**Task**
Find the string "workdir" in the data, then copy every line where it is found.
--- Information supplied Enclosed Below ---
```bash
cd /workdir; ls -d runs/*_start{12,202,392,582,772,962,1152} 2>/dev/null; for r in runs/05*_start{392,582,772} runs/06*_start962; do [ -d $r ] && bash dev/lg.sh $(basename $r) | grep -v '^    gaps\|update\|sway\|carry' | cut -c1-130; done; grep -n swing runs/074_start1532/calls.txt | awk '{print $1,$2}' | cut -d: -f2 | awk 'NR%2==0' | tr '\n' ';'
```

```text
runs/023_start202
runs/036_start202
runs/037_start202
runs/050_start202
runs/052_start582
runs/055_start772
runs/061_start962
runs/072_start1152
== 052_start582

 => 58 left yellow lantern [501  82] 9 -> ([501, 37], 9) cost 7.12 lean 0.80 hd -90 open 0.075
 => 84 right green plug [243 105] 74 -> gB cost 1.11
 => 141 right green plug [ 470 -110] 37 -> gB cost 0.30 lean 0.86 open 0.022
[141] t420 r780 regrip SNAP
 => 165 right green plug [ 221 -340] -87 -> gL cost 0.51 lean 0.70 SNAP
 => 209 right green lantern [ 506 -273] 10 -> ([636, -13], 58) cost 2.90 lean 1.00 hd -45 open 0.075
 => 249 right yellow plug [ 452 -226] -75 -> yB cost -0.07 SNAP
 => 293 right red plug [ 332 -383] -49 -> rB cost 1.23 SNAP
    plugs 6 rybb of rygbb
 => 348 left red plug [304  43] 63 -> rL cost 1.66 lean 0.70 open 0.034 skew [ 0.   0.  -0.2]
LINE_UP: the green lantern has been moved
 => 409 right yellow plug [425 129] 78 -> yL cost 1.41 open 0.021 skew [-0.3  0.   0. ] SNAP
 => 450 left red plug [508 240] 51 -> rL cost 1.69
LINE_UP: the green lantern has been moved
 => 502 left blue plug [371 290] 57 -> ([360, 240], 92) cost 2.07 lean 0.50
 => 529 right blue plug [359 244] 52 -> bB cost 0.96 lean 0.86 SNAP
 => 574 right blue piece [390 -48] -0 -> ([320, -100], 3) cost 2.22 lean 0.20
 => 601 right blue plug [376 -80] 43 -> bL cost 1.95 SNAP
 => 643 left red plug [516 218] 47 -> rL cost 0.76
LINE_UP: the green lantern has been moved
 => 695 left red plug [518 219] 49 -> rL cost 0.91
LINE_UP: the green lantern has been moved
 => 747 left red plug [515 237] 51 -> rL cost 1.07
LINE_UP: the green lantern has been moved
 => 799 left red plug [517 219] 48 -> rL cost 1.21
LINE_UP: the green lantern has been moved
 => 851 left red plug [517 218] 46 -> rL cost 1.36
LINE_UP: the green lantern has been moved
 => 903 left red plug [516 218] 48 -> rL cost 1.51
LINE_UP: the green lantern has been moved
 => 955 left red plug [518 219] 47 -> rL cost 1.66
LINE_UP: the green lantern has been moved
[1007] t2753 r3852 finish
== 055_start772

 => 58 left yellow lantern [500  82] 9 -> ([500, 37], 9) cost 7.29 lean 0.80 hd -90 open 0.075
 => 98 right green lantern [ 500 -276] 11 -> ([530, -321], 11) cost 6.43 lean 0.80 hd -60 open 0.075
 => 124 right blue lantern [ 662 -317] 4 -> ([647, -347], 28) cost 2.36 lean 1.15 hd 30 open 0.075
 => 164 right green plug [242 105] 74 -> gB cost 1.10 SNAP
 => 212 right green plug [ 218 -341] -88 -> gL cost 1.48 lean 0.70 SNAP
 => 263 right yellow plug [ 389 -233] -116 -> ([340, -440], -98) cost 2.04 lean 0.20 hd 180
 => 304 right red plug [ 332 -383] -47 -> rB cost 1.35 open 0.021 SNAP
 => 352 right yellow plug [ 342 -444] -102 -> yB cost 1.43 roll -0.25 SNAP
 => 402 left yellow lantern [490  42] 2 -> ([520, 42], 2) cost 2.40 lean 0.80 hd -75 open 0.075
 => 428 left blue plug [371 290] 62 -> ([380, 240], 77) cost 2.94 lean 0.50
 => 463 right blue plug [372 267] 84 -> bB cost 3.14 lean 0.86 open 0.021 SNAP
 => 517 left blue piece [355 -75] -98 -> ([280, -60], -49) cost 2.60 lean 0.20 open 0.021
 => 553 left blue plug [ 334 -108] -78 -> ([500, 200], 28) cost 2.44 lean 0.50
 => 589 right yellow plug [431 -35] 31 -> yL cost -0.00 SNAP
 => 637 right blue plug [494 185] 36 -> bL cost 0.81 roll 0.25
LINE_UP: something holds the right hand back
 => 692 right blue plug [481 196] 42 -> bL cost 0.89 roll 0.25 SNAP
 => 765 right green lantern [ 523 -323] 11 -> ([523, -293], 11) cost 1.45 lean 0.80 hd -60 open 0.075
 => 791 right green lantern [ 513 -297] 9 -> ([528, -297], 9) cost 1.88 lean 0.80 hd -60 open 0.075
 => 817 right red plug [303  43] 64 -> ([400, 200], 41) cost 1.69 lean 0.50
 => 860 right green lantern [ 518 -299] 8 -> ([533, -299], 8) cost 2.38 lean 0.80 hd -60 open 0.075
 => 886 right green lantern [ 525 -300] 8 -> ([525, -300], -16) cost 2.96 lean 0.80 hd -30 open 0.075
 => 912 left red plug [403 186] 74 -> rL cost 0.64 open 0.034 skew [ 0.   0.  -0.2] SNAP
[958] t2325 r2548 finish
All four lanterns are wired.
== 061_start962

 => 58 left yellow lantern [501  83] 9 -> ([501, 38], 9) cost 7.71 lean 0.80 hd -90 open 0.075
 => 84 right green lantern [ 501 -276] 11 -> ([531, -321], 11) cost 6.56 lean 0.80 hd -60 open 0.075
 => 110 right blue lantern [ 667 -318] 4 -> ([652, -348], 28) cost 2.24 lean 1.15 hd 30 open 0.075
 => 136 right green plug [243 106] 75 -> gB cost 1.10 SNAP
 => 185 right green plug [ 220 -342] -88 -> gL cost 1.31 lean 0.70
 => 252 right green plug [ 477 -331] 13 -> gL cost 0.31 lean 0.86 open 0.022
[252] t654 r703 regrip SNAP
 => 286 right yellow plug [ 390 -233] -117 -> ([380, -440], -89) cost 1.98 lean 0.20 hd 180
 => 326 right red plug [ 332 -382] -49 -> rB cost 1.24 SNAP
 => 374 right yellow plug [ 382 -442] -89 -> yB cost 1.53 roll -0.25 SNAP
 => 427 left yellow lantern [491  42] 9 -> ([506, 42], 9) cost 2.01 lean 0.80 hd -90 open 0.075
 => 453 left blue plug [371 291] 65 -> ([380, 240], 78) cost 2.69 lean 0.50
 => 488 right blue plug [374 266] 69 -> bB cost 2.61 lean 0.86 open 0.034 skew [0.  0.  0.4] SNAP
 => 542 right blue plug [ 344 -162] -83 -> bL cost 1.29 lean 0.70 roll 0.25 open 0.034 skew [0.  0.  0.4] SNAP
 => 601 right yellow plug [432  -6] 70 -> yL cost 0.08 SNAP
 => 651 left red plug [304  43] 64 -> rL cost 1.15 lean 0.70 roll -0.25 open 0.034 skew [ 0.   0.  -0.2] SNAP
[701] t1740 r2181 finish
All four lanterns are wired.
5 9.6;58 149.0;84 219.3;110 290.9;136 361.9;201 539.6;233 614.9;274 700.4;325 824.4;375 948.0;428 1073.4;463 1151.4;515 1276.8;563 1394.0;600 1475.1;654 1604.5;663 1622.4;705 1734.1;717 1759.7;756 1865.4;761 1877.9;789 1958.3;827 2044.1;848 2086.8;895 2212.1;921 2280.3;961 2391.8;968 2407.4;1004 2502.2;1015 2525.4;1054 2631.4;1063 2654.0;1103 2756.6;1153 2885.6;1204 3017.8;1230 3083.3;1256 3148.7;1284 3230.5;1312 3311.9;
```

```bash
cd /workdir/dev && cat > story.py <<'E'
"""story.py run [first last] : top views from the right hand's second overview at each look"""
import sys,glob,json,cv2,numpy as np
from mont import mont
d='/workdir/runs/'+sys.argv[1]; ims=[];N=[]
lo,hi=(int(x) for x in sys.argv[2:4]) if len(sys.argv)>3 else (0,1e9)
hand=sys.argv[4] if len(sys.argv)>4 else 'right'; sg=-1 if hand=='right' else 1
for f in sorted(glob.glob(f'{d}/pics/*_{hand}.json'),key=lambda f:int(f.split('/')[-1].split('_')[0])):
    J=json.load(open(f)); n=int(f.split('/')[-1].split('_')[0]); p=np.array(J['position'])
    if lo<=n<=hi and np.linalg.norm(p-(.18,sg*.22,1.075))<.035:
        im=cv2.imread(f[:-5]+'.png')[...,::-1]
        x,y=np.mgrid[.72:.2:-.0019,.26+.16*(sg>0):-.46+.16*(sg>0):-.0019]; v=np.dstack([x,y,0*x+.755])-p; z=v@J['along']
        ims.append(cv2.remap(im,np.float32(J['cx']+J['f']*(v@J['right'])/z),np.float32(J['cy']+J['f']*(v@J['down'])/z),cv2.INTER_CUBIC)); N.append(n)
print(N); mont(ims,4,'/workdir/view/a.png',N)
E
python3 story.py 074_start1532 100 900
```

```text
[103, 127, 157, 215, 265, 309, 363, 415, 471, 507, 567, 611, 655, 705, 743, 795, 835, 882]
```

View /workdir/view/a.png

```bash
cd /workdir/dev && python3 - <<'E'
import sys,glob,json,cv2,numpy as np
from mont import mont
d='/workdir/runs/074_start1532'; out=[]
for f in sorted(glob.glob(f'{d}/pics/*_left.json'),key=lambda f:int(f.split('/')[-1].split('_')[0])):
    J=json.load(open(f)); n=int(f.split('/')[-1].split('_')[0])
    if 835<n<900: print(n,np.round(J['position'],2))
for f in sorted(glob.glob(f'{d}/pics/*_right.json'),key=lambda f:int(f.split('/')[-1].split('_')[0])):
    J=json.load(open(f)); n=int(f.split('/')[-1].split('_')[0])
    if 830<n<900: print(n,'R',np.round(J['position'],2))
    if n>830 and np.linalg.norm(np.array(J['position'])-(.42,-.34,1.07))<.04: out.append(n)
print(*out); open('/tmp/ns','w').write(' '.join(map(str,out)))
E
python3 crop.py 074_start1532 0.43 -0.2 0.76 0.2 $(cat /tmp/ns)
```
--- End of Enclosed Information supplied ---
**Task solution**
cd /workdir; ls -d runs/*_start{12,202,392,582,772,962,1152} 2>/dev/null; for r in runs/05*_start{392,582,772} runs/06*_start962; do [ -d $r ] && bash dev/lg.sh $(basename $r) | grep -v '^    gaps\|update\|sway\|carry' | cut -c1-130; done; grep -n swing runs/074_start1532/calls.txt | awk '{print $1,$2}' | cut -d: -f2 | awk 'NR%2==0' | tr '\n' ';'
cd /workdir/dev && cat > story.py <<'E'
d='/workdir/runs/'+sys.argv[1]; ims=[];N=[]
print(N); mont(ims,4,'/workdir/view/a.png',N)
View /workdir/view/a.png
cd /workdir/dev && python3 - <<'E'
d='/workdir/runs/074_start1532'; out=[]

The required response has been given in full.